Cowboys in Paradise. 2009. Directed by Amit Virmani. Singapore: Coup Communications. 82 minutes.

Reviewed by Adeline Koh

Cowboys in Paradise is an entertaining yet serious documentary on the male sex trade in Bali, Indonesia. In this film, director Amit Virmani chronicles the lives of the "Kuta Cowboys," the tanned, attractive young men who hang out at the beaches and offer "love affairs" to Western women travelers. The film explores the reality and complexity of this burgeoning sex trade, bolstered by popular travel narratives like Eat, Pray, Love that seduce readers with romanticized images of a faraway East. This topic--the female-driven male sex trade in developing countries--has been also explored in the Haitian context in Laurent Cantet's film Heading South (Vers le Sud), originally a novel by Dany Laferriere.
    Cowboys documents the possible paths these love affairs can take. Often, the women travelers will develop long-distance relationships with their Cowboys and return frequently to Bali to continue their affairs. The relationships sometimes progress to marriage, and the women take their Cowboys with them to their home countries. But the marriages often end in failure, as the typical "beach boy" does not have enough education to get a well-paying job in his European or American wife's home country, and experiences culture shock in the new, foreign environment. The film also draws attention to the hidden side of some Cowboys' lives: the Balinese wives that many "Cowboys" maintain while working as "beach boys." The position of these Balinese wives vis-a-vis their husbands' jobs is difficult. In one moving scene, a Balinese wife narrates that she sleeps in a different room when her husband's "guests" visit. She insists that she does not mind his line of work because it is safer and more profitable than industries like construction and fishing. But the scene is filmed with pathos, showing that her dependence on this profession is difficult and painful.
    Intelligent, fast-moving, humorous, and sad, the 82-minute documentary calls attention to the critique of second-wave feminism by minority and international feminists such as bell hooks, Chandra Mohanty, and Trinh T. Minh-ha: despite the common condition of being women, the same battles are not fought by women of privilege and their poorer counterparts. This harsh reality is illustrated by the poignant vignettes that draw the perspectives of the female tourists, the Balinese wives, and the Cowboys themselves into sharp contrast.
   Cowboys in Paradise is an excellent film for courses on feminist theory, the history of feminism, and classes on postcolonial studies.
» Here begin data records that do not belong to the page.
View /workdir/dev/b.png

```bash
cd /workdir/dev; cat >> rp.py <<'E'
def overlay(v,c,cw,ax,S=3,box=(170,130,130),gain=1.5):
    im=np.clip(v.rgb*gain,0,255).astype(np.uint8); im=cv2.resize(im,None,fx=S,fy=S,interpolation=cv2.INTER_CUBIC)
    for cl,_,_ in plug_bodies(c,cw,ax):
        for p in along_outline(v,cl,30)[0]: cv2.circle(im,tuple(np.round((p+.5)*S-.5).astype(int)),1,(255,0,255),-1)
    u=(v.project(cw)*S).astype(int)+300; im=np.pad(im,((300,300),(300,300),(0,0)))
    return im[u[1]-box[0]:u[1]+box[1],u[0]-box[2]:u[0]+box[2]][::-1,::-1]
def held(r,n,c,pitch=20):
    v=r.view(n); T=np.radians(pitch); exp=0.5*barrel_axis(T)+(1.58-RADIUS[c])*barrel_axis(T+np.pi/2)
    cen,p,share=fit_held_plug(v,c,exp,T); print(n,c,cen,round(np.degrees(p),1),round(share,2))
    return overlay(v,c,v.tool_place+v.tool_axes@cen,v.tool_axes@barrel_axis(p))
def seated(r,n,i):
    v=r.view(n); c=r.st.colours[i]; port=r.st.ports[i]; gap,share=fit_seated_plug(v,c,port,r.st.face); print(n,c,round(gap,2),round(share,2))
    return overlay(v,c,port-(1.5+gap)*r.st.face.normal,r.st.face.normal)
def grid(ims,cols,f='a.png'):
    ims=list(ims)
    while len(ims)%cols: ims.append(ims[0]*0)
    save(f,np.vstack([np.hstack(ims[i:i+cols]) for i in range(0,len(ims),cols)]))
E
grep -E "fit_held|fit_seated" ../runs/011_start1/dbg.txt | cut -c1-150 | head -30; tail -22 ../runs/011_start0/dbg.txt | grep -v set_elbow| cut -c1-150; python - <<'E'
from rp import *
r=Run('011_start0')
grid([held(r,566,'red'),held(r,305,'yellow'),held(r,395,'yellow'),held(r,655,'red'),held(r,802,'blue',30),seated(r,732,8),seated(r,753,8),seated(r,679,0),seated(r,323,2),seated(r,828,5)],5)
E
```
I used Cowboys in a senior-level capstone class for the Women, Gender and Sexuality Studies program at Richard Stockton College in the spring of 2011. Students watched both Eat, Pray, Love and Cowboys in Paradise after reading second-wave feminist theory alongside its critique by minority and postcolonial feminists. Because they viewed Cowboys after reading theory, students were able to accurately identify the urgency of the inequality raised by minority and postcolonial feminists in their critique of feminisms of privilege. Students reported that watching Cowboys brought the reality of the theoretical texts into sharp relief, and was the most important learning moment in the course. Links to course materials, and a student-led interview with director Amit Virmani, can be found on the Stockton Asian Film Series website.1       

Adeline Koh ( is an assistant professor of literature at Richard Stockton College. She teaches courses on postcolonial literature and theory, twentieth century British literature, literary theory and feminist theory. She has published an edited volume of essays on the International Third Cinema movement and articles on Joseph Conrad, Frantz Fanon, race, colonialism and education. She cofounded the Stockton Asian Film Series ( and manages the Conversations in Women, Gender and Sexuality Studies events at Stockton College ( She is the creator and director of the Stockton Postcolonial Studies Project (, a digital resource on postcolonial studies.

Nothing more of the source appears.